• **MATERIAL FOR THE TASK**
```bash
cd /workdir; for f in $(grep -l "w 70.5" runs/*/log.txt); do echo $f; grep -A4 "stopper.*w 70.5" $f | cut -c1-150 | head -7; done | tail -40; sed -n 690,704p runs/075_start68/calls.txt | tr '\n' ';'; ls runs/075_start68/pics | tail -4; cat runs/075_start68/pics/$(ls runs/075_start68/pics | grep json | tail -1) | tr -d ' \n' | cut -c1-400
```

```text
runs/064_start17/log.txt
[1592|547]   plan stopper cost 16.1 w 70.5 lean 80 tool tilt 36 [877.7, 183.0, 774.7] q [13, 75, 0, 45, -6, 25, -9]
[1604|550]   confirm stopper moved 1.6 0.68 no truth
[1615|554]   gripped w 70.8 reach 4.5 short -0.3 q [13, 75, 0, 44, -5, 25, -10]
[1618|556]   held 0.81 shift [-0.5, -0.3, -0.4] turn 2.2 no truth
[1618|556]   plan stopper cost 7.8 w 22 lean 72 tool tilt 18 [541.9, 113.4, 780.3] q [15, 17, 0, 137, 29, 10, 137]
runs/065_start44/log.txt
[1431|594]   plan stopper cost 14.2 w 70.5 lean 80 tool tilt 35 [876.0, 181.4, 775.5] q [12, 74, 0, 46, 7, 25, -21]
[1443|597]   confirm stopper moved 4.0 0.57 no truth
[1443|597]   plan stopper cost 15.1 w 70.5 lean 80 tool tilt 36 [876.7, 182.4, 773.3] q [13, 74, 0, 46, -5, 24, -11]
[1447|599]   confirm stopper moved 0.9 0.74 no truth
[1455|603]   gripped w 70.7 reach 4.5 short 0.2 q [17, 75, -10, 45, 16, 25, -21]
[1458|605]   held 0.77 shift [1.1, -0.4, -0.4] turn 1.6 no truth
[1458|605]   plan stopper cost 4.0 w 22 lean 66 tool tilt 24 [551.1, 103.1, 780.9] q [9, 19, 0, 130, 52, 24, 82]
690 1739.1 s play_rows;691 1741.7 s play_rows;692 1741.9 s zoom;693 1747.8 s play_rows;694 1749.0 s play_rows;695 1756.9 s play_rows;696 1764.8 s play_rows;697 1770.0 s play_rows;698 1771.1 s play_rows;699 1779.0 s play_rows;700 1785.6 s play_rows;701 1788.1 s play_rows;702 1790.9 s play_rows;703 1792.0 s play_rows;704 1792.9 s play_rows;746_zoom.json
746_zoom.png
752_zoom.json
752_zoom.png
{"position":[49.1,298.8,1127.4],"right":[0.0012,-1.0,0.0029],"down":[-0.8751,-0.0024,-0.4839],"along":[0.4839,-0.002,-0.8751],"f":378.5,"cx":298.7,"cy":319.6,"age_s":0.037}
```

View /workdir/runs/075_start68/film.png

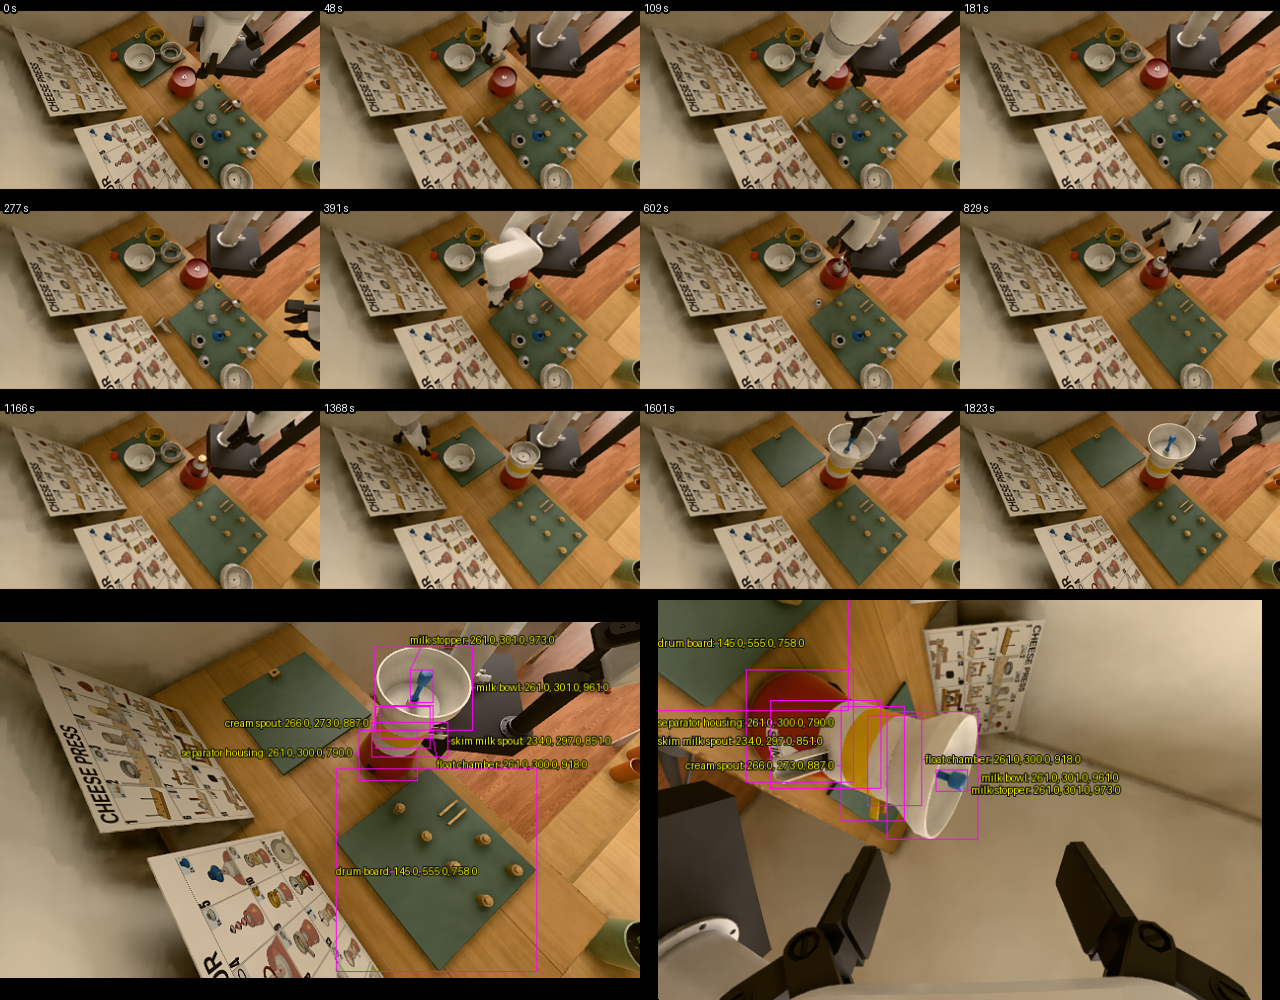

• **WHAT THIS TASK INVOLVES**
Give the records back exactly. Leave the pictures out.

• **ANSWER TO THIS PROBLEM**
```bash
cd /workdir; for f in $(grep -l "w 70.5" runs/*/log.txt); do echo $f; grep -A4 "stopper.*w 70.5" $f | cut -c1-150 | head -7; done | tail -40; sed -n 690,704p runs/075_start68/calls.txt | tr '\n' ';'; ls runs/075_start68/pics | tail -4; cat runs/075_start68/pics/$(ls runs/075_start68/pics | grep json | tail -1) | tr -d ' \n' | cut -c1-400
```

```text
runs/064_start17/log.txt
[1592|547]   plan stopper cost 16.1 w 70.5 lean 80 tool tilt 36 [877.7, 183.0, 774.7] q [13, 75, 0, 45, -6, 25, -9]
[1604|550]   confirm stopper moved 1.6 0.68 no truth
[1615|554]   gripped w 70.8 reach 4.5 short -0.3 q [13, 75, 0, 44, -5, 25, -10]
[1618|556]   held 0.81 shift [-0.5, -0.3, -0.4] turn 2.2 no truth
[1618|556]   plan stopper cost 7.8 w 22 lean 72 tool tilt 18 [541.9, 113.4, 780.3] q [15, 17, 0, 137, 29, 10, 137]
runs/065_start44/log.txt
[1431|594]   plan stopper cost 14.2 w 70.5 lean 80 tool tilt 35 [876.0, 181.4, 775.5] q [12, 74, 0, 46, 7, 25, -21]
[1443|597]   confirm stopper moved 4.0 0.57 no truth
[1443|597]   plan stopper cost 15.1 w 70.5 lean 80 tool tilt 36 [876.7, 182.4, 773.3] q [13, 74, 0, 46, -5, 24, -11]
[1447|599]   confirm stopper moved 0.9 0.74 no truth
[1455|603]   gripped w 70.7 reach 4.5 short 0.2 q [17, 75, -10, 45, 16, 25, -21]
[1458|605]   held 0.77 shift [1.1, -0.4, -0.4] turn 1.6 no truth
[1458|605]   plan stopper cost 4.0 w 22 lean 66 tool tilt 24 [551.1, 103.1, 780.9] q [9, 19, 0, 130, 52, 24, 82]
690 1739.1 s play_rows;691 1741.7 s play_rows;692 1741.9 s zoom;693 1747.8 s play_rows;694 1749.0 s play_rows;695 1756.9 s play_rows;696 1764.8 s play_rows;697 1770.0 s play_rows;698 1771.1 s play_rows;699 1779.0 s play_rows;700 1785.6 s play_rows;701 1788.1 s play_rows;702 1790.9 s play_rows;703 1792.0 s play_rows;704 1792.9 s play_rows;746_zoom.json
746_zoom.png
752_zoom.json
752_zoom.png
{"position":[49.1,298.8,1127.4],"right":[0.0012,-1.0,0.0029],"down":[-0.8751,-0.0024,-0.4839],"along":[0.4839,-0.002,-0.8751],"f":378.5,"cx":298.7,"cy":319.6,"age_s":0.037}
```

View /workdir/runs/075_start68/film.png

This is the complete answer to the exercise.